In seguito alla riforma attuata dal primo governo Conte, il Coni ha perso la propria autonomia a causa dell’ingresso nell’organo governativo Sport e Salute. La successiva riforma, pensata ad hoc per cancellare la precedente dall’attuale ministro dello Sport Spadafora, non è bastata. Questo perché il Cio esige che a partecipare ai Giochi olimpici siano soltanto le nazioni che godono di autonomia sportiva. Più specificatamente incapperemmo nella violazione dell’articolo 27 della Carta Olimpica, in cui si legge: “I Comitati olimpici nazionali devono preservare la propria autonomia e resistere a pressioni di qualsiasi tipo, incluse quelle politiche, giuridiche, religiose o economiche”.

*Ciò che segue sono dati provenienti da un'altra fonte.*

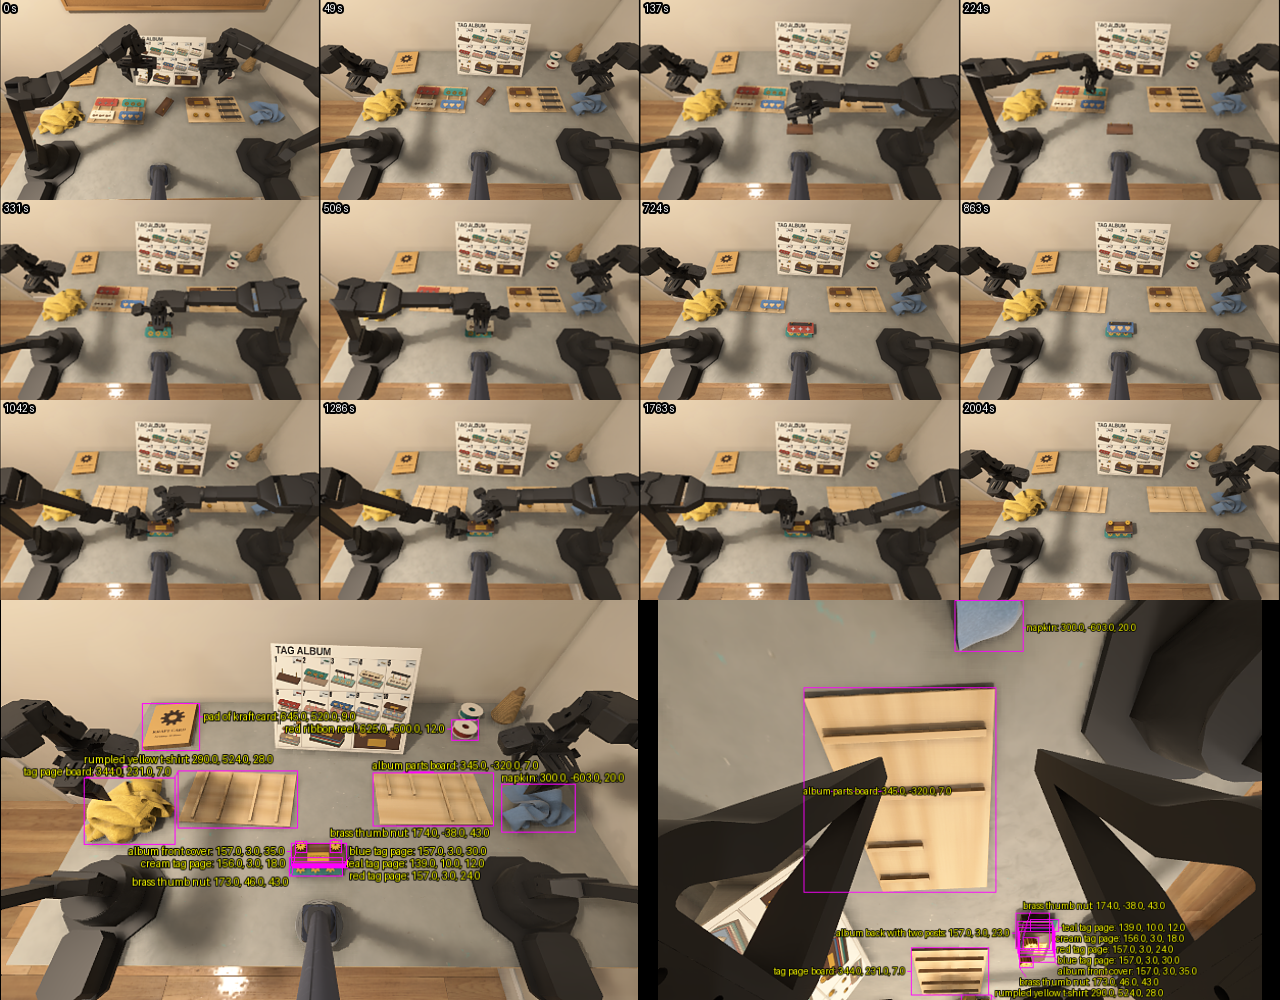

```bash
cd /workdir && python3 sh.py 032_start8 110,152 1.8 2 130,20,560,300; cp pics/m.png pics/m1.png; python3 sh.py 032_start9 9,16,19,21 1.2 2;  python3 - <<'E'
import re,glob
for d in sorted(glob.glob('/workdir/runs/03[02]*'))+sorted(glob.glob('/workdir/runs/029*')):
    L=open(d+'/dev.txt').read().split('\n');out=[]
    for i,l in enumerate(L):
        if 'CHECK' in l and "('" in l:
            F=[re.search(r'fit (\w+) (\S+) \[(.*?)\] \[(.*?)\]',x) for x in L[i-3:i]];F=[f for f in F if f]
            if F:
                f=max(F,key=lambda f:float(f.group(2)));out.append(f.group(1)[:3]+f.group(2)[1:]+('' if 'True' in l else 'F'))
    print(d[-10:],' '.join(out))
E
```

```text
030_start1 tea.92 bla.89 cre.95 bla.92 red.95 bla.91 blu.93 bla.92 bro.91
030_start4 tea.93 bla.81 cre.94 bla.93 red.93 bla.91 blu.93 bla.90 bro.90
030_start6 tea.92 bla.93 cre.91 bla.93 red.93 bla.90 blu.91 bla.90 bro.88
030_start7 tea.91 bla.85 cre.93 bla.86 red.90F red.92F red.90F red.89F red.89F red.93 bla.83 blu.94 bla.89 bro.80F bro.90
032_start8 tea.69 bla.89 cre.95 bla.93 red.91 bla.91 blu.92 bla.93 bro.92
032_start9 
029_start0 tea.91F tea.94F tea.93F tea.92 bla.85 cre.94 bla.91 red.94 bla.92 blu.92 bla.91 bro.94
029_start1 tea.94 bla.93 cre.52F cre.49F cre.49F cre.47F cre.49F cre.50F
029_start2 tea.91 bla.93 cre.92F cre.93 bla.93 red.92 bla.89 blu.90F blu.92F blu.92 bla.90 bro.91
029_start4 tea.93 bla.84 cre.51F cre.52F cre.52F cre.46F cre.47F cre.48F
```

Non a caso lo scorso autunno pare che da Losanna siano state inviate due lettere al premier Giuseppe Conte, alle quali però il governo italiano non ha risposto. A questo punto serve un decreto legge per risolvere la questione dell’autonomia del Coni, scongiurando così l’esclusione dell’Italia dalle Olimpiadi in Giappone. Il decreto in realtà sarebbe pure pronto, ma non è ancora stato approvato. Di conseguenza rischiamo seriamente di essere puniti.

Un’onta imperdonabile

Sull’incresciosa vicenda è intervenuto duramente l’ex presidente del Coni Gianni Petrucci. “Siamo in pre crisi, non si sa cosa farà Conte, ma per fare un decreto legge non ci vuole nulla. O non c’è la volontà o non si è capita la gravità della situazione. Malagò è entrato a pieno diritto nel Cio, anche quando non sarà più presidente del Coni lui rimarrà nel Cio – ha dichiarato a Radio Anch’Io Sport su Radio 1 – Dimentichiamo la forza politica di Malagò nel Cio, quindi l’onta sarà ancora più grande per l’Italia”. Ecco, la parola giusta è onta. Più di smacco, beffa e figuraccia. Perché questa esclusione storica rappresenterebbe una macchia indelebile per il nostro sport e in generale per la nostra nazione.